Sailing (Round the Globe)

Sailing (Round the Globe)

Published Reading Time  ~4 min Filed Under  20302040Sailing

So one of the things my Love and I have talked about is the idea of taking off to a season of sailing. The ocean has a sort of primitive draw to me that is hard to explain and not particularly rational. I have no experience sailing. In fact, my experience on the water is limited to commercial ferries and canoeing a couple of hours at a time.

To take off on a trip like this, we would need a couple of prep steps: a boat, training in sailing, and a route would probably be good too.

As for timing, if we were to go in about 15 years, it might work perfect — the kids would probably be between 10 and 17 years of age. Our other option would be to wait until they’ve all left home, which would push it out another 10 years or so.

One of thing I worry about with a boat is the limited space. For the mechanics of living, I don’t think it would be an issue, but I wonder how well several kids would deal with each other (and me with them) in such tight quarters, with really nowhere to go. But the bigger the boat, the more expensive it becomes too.

Swimming lessons for the kids growing up (and possibility for me too) take on a whole new importance. Fishing too.
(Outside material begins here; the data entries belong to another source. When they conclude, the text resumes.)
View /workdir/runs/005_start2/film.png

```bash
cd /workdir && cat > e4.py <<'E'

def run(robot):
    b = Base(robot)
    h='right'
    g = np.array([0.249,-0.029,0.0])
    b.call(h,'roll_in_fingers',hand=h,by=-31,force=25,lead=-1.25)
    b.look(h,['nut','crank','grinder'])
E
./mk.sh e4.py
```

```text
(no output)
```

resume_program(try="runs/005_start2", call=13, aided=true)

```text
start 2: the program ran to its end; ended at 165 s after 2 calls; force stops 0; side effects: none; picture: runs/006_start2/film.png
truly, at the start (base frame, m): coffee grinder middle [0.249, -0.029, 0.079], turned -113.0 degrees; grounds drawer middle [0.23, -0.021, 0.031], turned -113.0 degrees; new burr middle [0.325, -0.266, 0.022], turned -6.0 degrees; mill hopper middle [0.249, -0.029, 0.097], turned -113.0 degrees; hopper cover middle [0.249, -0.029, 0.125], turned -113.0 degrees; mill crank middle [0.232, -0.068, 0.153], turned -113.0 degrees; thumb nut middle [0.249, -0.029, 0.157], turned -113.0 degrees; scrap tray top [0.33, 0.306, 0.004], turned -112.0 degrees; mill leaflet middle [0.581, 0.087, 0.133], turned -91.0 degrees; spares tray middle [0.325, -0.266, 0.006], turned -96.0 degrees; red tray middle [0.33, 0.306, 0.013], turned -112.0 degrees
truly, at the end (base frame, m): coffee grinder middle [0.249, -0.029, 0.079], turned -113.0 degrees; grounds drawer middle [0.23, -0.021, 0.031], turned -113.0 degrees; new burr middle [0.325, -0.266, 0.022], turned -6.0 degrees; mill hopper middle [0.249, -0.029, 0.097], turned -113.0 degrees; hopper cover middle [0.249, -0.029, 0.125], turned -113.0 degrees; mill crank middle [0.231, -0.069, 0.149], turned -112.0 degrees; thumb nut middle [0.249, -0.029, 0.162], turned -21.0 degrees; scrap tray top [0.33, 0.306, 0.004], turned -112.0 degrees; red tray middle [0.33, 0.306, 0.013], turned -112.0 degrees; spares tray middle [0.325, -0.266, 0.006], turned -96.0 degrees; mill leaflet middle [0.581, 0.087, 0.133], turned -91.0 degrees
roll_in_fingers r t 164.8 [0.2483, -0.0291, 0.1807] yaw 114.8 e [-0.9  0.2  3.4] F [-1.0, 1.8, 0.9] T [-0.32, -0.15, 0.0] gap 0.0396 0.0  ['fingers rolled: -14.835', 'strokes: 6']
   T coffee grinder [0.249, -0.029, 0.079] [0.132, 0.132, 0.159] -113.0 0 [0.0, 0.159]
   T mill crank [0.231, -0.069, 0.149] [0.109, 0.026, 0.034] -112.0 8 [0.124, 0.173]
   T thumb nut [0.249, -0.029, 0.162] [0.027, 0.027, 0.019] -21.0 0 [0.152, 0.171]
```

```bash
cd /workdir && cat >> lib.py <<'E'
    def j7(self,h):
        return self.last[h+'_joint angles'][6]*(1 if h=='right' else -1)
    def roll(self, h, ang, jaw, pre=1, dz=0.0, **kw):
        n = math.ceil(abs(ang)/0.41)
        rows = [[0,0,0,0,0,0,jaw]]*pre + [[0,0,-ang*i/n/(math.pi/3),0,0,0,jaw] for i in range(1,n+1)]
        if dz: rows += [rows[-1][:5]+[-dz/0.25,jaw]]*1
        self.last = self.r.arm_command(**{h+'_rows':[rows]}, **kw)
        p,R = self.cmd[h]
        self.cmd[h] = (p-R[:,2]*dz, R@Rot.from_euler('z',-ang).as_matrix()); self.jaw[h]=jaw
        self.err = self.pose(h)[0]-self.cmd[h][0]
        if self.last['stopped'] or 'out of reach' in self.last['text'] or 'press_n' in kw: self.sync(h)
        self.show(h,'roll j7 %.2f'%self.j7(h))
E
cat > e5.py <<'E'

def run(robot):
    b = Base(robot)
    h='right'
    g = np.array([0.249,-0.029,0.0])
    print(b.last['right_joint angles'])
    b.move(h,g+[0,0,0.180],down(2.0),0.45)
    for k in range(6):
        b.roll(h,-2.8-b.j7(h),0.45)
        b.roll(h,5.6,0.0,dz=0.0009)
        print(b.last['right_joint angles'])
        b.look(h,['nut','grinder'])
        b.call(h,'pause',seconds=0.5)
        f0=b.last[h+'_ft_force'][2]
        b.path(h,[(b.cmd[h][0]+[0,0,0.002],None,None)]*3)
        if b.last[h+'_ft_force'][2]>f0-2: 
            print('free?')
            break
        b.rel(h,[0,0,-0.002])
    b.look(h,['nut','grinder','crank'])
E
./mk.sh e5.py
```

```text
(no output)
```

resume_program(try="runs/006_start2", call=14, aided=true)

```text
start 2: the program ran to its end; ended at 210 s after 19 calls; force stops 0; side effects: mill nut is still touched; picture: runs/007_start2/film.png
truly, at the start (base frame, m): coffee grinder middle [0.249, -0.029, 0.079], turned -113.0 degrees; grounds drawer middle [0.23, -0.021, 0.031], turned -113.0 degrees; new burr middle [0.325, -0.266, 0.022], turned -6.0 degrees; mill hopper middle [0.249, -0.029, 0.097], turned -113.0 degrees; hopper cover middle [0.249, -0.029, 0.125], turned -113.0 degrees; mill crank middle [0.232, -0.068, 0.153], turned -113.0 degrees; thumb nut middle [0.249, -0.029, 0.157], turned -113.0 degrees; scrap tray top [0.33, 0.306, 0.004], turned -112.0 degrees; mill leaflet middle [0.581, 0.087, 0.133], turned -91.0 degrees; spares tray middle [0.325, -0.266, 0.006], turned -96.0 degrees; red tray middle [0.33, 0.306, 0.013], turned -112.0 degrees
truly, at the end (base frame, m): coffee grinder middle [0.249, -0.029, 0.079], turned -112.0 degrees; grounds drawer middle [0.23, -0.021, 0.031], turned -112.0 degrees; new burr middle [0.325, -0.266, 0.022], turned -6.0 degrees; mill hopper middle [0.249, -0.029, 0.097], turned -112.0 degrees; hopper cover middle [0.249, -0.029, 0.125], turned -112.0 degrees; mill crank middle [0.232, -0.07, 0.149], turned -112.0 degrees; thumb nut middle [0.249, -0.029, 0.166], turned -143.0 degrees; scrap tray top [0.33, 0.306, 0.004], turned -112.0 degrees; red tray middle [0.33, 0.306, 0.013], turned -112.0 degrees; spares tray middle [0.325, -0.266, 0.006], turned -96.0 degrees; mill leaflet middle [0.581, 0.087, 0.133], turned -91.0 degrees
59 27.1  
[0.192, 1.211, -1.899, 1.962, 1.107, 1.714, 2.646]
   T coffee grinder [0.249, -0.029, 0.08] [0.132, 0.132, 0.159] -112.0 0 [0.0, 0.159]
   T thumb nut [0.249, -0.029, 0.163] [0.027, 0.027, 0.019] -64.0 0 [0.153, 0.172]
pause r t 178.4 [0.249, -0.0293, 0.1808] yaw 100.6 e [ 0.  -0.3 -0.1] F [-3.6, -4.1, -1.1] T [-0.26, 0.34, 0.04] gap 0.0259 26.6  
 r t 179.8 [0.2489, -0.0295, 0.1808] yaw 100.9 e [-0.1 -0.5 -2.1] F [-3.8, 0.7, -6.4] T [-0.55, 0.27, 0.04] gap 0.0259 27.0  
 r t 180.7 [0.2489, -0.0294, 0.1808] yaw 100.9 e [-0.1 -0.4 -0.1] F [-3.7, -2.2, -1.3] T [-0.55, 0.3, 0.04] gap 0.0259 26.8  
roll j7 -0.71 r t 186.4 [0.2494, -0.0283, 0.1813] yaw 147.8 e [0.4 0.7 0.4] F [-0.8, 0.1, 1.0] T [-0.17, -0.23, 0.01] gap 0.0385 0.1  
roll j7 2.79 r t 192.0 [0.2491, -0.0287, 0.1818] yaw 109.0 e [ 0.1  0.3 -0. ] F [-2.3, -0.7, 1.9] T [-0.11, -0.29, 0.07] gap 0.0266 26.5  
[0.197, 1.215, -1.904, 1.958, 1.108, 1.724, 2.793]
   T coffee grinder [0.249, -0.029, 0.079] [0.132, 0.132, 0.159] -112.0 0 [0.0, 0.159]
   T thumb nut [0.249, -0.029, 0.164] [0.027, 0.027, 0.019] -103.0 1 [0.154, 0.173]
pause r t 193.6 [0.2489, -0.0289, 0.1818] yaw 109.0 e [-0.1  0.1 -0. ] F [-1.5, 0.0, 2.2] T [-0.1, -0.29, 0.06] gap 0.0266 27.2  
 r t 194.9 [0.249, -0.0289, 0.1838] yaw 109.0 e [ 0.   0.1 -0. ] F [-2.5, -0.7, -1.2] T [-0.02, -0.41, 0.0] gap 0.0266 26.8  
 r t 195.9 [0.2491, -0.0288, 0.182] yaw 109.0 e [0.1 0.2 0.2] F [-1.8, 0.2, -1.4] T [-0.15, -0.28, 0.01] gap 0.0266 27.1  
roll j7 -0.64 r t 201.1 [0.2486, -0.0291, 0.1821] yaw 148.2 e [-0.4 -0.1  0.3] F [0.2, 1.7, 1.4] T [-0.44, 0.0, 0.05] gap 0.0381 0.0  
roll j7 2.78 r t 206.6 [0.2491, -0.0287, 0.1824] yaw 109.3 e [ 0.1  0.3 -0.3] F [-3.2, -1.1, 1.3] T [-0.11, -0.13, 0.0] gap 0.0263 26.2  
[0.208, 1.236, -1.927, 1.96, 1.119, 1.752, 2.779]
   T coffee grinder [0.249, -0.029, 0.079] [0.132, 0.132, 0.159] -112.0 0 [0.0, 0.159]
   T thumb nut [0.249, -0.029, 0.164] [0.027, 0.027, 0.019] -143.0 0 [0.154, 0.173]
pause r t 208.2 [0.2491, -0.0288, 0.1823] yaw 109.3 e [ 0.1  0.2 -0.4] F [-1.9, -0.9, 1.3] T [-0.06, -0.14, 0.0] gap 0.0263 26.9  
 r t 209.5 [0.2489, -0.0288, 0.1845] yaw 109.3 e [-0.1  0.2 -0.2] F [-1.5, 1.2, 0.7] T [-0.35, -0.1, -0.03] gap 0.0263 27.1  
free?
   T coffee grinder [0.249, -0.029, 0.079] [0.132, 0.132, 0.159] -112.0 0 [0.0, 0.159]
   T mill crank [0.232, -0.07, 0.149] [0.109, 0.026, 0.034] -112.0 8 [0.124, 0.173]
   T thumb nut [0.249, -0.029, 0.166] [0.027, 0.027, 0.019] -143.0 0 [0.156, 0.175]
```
For a route, we could do something as simple as island hopping through the Caribbean or in Hawai’i, but the round-the-world trips are much more fun to muse about. So here’s a proposed round-the-world sailing trip:

  • Fly to Vancouver, Canada, and pick up the sailboat
  • Sail down the Pacific coast of the US, and visit California
  • from somewhere between San Francisco and Cabo San Lucus, Mexico, sail west to Hawai’i. I remember hearing this is about a 3 week trip in a boat. This would probably be our longest open-water stretch.
  • visit the Hawai’ian islands
  • sail south to the South Pacific, and visit islands such as Tahiti.
  • keep sailing southwest to the land of ‘The Long White Cloud’, aka New Zealand
  • sail over to Australia. The biggest cities (and so the places to see?) are around the southeast ‘corner’ of the country. From here, we want to sail to the northwest ‘corner’, so we could probably go either way around, but if we follow the east and north coasts, we’ll get to see the Great Barrier Reef
  • sail through Indonesia, towards India
  • in deciding where to go next from India, it takes some peering into the future. I’d like to go to the Mediterranean next, via the Suez Canal. Today, the Horn of Africa is too much of a piracy haven for my tastes. But one can hope that in 15 years it will be sorted out. If it’s still a mess, then maybe we sail ‘the long way round’, via the Cape of Good Hope.
  • once in the Mediterranean, I would visit the ancient roots of western civilization — Egypt, Israel, Greece, and Rome, and possibly Carthage
  • being this close to Europe, the idea of visiting the rest of (western) Europe is tempting. The best plan might be to dock at someplace like Marseilles and then take the train to England, France, and Germany (Marseilles is 6 hours from Paris by train).
  • from the Pillars of Hercules, sail southwest to the Canaries.
  • how far south we go from here depends on how quick we want to be home. Assuming we’re still at a leisurely pace, I would head on to Brazil.
  • depending on where we might sell the boat, we might stop early from here on out and just fly home, but barring that…
  • From Brazil, wander through the Caribbean islands
  • pay Florida a visit
  • sail up the east coast of the US. Stops as strike our fancy, but likely a minimum of Washington DC and New York City
  • and finish up in Halifax, sell the boat, and fly home

The trip seems to be about 49,300km long. Per this, a good average for a sailboat is 100 nautical miles, or 185km, per day. That would work out to 267 days on the water, giving no time for shore leave. If timed right (in regards to seasons and shore leave), could we pull this off inside a year?

As I put together a map of the trip, I found another family proposing something like this. They plan to go around the southern capes of both Africa and South American, and will end up crossing the Atlantic three times, but they do give some sense to the time such a trip will take — 75 countries in 75 months (6 years!)